Archie Bear appeals the district court’s summary dismissal of his third
application for postconviction relief. We conclude that Bear’s Heemstra
challenge is inapplicable to his conviction as well as being barred by claim
preclusion; furthermore, the jury-instruction argument is barred by the statute of
limitations, pursuant to Iowa Code section 822.3 (2013). Consequently, we
affirm the dismissal of Bear’s application.

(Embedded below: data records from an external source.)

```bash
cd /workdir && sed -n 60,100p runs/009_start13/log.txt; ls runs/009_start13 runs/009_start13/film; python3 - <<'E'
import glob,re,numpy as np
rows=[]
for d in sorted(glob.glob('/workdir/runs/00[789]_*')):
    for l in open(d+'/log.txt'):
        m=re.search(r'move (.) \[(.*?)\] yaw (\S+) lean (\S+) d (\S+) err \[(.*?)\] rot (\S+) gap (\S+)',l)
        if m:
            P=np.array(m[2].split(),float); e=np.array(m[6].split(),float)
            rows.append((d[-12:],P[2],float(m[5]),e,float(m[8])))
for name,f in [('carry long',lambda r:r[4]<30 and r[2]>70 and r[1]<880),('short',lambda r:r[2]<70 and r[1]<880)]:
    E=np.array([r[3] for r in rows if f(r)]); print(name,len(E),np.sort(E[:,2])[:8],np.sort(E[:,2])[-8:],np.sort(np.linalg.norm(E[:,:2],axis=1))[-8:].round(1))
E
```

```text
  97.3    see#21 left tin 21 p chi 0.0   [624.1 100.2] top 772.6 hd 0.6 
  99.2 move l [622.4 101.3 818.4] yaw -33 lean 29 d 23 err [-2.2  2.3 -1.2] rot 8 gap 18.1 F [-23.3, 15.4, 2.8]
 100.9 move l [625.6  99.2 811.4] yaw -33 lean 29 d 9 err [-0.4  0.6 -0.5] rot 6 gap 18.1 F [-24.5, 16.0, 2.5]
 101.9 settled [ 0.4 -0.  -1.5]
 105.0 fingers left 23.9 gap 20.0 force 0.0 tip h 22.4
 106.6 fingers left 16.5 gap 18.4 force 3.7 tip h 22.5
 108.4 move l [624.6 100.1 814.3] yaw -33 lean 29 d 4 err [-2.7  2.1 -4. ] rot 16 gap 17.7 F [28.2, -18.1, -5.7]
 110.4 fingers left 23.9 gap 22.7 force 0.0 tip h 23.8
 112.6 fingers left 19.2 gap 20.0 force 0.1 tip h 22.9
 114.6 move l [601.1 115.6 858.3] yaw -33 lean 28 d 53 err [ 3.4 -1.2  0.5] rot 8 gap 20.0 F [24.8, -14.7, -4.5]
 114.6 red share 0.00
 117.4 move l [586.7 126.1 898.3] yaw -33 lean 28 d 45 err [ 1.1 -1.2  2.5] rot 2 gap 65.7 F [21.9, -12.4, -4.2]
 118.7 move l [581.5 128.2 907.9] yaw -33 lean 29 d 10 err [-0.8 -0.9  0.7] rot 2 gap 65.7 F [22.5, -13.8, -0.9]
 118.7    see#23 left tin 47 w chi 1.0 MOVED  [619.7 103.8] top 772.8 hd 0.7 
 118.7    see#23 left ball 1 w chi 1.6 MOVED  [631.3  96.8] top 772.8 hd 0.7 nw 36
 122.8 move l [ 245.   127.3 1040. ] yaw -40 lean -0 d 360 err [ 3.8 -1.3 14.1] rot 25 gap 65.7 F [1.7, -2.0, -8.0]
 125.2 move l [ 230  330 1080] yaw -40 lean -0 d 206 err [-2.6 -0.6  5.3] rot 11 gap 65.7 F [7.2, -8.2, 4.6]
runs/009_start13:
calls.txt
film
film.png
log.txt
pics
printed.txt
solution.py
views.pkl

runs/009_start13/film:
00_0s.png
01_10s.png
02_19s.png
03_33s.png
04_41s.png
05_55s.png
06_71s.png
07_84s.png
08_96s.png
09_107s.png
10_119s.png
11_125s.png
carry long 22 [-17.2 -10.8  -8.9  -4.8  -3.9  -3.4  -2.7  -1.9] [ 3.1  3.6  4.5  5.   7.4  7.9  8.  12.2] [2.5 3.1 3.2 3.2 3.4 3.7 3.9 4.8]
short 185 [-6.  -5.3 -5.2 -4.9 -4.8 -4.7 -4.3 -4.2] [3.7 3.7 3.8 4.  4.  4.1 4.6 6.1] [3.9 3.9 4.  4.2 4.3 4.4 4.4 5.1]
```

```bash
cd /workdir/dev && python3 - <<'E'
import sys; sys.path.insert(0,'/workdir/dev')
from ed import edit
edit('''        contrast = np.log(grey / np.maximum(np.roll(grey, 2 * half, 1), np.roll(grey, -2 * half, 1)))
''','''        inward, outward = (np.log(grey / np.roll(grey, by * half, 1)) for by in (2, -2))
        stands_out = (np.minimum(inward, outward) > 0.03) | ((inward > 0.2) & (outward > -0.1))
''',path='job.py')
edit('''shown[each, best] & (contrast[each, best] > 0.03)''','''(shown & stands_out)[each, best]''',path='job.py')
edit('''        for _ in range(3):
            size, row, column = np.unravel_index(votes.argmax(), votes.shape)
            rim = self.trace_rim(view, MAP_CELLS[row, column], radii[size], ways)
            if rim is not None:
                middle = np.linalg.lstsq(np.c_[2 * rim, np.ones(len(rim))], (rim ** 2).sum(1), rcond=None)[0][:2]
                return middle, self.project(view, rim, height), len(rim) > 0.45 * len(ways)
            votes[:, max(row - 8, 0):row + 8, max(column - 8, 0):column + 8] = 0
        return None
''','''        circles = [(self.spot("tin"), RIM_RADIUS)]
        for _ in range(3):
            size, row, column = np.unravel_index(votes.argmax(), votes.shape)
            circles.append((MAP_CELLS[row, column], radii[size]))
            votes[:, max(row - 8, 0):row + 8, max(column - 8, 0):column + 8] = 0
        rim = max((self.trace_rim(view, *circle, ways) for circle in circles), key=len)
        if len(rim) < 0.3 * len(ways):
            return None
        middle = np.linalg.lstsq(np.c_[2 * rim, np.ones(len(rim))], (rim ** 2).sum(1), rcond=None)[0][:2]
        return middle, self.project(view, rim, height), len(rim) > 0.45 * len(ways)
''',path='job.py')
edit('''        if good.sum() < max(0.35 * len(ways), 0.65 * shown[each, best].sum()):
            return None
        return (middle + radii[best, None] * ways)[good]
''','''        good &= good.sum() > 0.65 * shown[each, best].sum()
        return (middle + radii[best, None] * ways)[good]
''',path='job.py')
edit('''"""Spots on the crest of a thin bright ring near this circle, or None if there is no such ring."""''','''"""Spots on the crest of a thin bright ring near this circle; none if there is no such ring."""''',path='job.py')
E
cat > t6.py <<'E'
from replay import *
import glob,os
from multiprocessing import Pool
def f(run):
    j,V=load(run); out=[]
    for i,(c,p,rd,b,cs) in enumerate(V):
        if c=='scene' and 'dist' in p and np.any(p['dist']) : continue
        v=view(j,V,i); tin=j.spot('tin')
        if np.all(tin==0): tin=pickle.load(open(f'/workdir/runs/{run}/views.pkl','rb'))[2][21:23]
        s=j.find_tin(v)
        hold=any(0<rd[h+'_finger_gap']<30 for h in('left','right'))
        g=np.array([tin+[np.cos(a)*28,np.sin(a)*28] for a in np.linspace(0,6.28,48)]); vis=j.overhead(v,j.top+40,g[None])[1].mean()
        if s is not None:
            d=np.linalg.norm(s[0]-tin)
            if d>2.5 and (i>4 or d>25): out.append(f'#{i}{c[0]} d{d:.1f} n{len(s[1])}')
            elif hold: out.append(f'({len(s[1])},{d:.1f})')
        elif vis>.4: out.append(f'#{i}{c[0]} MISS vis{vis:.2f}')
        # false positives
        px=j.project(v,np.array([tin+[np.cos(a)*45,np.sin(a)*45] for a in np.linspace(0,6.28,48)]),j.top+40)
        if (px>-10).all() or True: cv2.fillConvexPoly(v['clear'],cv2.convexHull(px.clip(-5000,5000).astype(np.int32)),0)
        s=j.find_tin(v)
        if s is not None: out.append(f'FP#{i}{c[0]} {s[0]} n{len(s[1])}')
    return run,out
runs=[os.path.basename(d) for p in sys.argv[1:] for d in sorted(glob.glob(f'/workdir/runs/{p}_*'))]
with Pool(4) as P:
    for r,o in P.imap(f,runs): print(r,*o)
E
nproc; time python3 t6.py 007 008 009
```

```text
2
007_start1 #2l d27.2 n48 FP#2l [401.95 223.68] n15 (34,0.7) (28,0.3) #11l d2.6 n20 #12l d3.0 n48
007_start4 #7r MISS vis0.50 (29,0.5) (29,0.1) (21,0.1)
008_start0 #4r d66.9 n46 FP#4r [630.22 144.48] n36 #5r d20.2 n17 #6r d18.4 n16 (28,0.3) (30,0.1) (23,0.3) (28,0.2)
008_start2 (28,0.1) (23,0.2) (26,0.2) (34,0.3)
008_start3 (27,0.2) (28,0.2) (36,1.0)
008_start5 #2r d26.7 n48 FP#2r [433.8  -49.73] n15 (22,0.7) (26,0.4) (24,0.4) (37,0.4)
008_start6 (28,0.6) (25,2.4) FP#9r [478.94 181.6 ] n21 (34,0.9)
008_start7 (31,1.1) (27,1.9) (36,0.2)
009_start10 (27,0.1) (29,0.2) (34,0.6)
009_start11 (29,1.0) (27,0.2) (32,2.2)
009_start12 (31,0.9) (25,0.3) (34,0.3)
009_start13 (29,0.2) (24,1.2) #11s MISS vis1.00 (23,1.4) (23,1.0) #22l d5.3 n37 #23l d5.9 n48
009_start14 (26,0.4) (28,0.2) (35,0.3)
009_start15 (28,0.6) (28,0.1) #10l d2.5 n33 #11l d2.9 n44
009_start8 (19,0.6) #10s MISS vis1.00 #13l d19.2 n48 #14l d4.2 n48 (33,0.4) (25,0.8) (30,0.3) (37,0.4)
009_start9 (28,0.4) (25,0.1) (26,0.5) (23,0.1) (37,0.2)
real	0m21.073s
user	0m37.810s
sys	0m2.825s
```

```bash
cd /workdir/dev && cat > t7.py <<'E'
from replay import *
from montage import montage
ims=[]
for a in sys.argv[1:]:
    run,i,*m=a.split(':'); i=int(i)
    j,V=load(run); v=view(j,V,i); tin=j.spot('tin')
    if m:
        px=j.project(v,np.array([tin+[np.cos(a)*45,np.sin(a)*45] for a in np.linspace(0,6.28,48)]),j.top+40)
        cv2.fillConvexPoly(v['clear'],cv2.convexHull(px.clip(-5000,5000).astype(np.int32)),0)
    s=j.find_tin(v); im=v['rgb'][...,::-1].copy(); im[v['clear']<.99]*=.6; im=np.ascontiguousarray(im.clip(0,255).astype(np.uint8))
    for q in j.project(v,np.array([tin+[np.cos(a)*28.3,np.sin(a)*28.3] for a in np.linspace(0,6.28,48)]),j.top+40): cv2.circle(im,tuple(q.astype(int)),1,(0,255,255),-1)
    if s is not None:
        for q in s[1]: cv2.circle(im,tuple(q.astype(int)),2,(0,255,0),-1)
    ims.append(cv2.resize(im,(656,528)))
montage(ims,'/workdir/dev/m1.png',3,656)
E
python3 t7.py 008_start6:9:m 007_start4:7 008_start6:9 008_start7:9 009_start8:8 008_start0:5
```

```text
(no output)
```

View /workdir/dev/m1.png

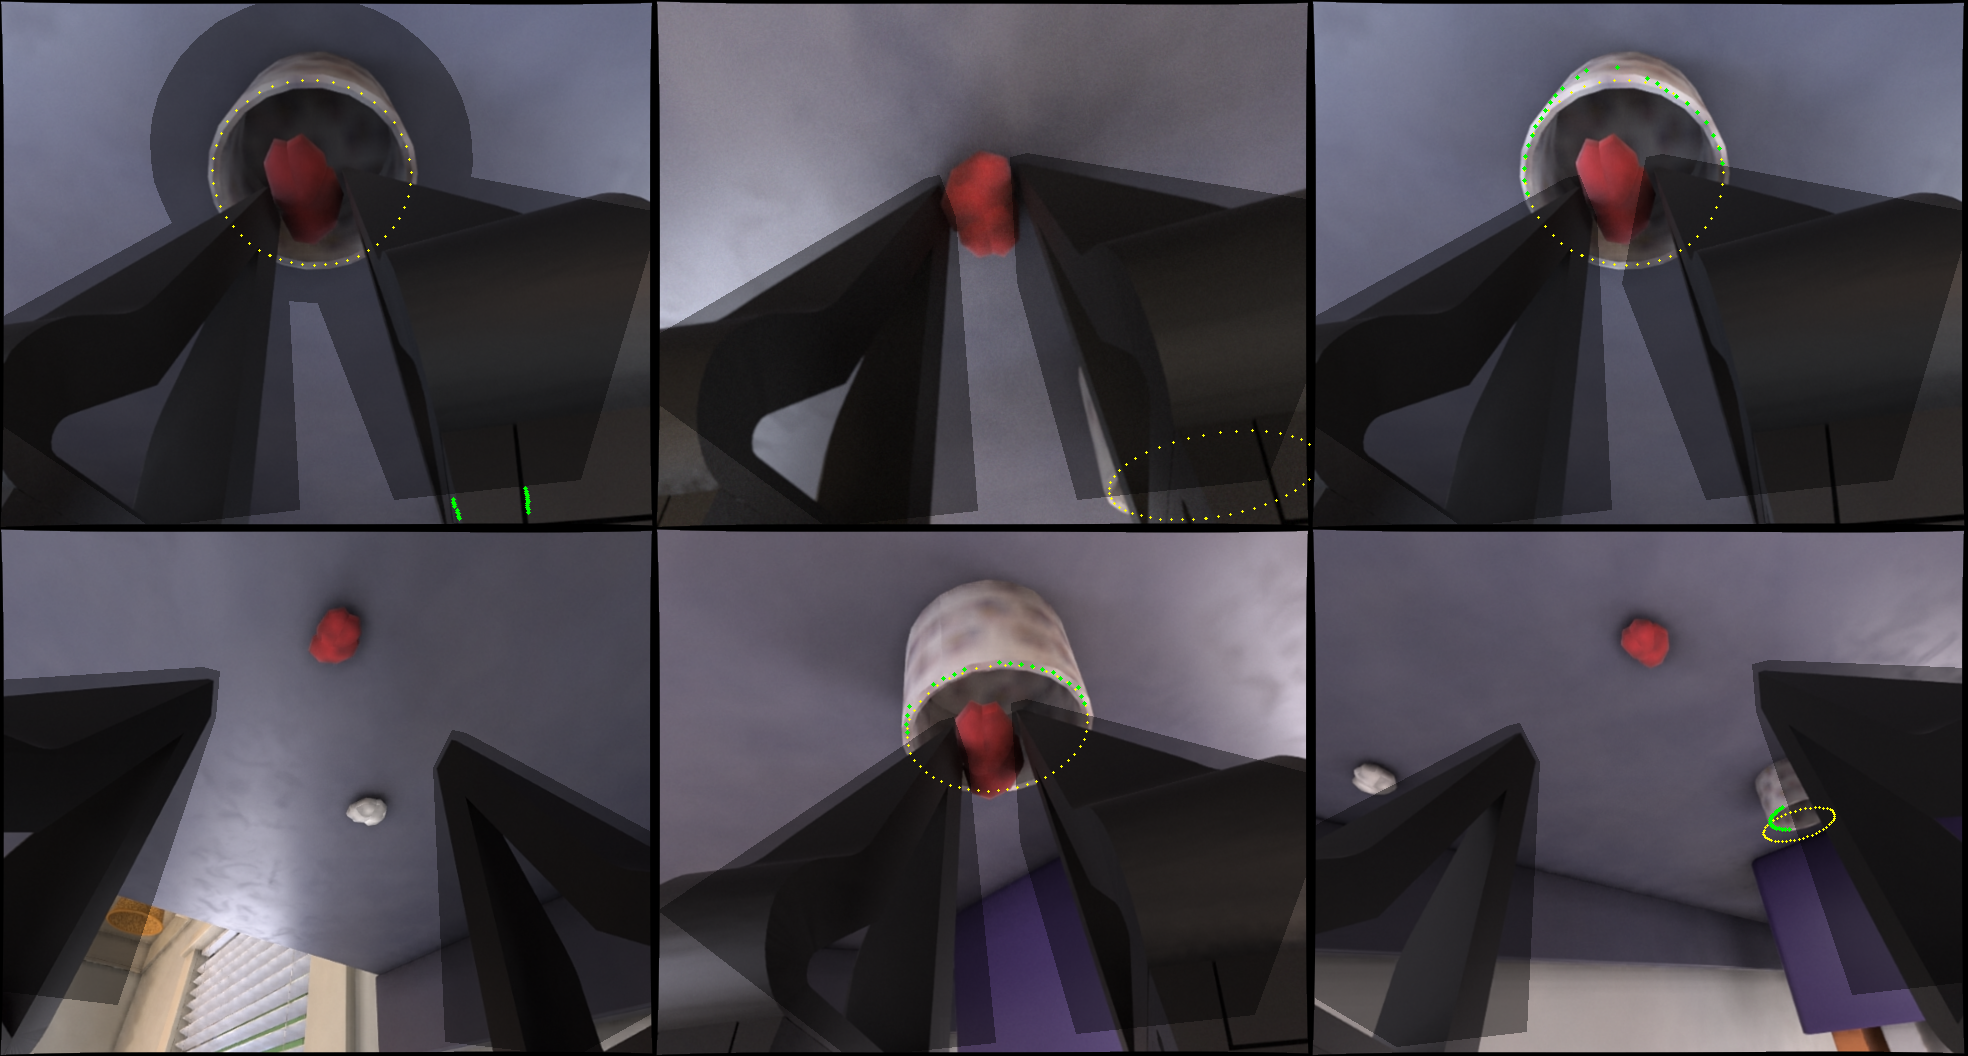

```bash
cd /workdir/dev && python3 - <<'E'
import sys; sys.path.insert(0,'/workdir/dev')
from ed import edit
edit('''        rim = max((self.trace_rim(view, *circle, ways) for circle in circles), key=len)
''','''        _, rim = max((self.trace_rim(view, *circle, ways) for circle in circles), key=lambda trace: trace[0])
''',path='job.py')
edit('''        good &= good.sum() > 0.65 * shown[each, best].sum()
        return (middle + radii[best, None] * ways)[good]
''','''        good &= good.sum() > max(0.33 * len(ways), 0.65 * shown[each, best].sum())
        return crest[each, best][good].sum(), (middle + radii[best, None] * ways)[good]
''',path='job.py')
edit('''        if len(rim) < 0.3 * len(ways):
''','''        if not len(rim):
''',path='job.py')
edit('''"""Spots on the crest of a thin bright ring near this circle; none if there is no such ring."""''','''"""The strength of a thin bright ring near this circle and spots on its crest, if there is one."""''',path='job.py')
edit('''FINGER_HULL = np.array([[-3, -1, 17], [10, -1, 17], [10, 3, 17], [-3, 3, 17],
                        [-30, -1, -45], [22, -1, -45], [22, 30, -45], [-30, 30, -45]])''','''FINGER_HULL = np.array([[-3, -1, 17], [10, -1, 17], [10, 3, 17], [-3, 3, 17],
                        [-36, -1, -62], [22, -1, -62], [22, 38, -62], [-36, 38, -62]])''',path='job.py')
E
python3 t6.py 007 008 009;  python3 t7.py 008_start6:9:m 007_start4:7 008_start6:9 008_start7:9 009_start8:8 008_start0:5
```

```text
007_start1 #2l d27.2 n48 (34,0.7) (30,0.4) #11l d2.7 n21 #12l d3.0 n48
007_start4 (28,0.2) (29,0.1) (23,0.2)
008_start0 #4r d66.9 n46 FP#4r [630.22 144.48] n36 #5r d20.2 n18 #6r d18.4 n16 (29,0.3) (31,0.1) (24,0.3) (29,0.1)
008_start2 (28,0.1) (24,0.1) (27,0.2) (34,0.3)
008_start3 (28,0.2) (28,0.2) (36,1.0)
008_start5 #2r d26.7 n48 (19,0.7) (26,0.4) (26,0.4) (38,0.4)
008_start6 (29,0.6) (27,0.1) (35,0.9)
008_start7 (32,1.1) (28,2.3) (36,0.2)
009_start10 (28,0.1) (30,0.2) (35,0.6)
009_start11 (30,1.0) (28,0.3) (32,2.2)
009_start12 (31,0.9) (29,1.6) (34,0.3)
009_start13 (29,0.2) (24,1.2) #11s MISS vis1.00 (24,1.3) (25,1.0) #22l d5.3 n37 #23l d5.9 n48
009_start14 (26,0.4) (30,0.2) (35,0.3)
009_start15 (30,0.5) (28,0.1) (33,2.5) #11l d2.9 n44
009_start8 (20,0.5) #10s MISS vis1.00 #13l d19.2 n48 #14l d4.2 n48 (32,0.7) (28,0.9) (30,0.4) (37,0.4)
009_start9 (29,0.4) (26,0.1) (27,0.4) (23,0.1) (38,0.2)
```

On February 28, 2000, Bear was convicted of second-degree murder
following a jury trial. His conviction was affirmed on direct appeal in 2001, and
the denial of his first application for postconviction relief was affirmed by our court
in 2007. See Bear v. State, No. 06-1048, 2007 WL 1689434 (Iowa Ct. App. June
13, 2007); State v. Bear, No. 00-0558, 2001 WL 293523 (Iowa Ct. App. Mar. 28,
2001). Our court also affirmed the denial of his second application, which
challenged the nature of his conviction pursuant to State v. Heemstra, 721
N.W.2d 549 (Iowa 2006), claiming a due process violation. See Bear v. State,
No. 08–1717, 2010 WL 625004 (Iowa Ct. App. Feb. 24, 2010).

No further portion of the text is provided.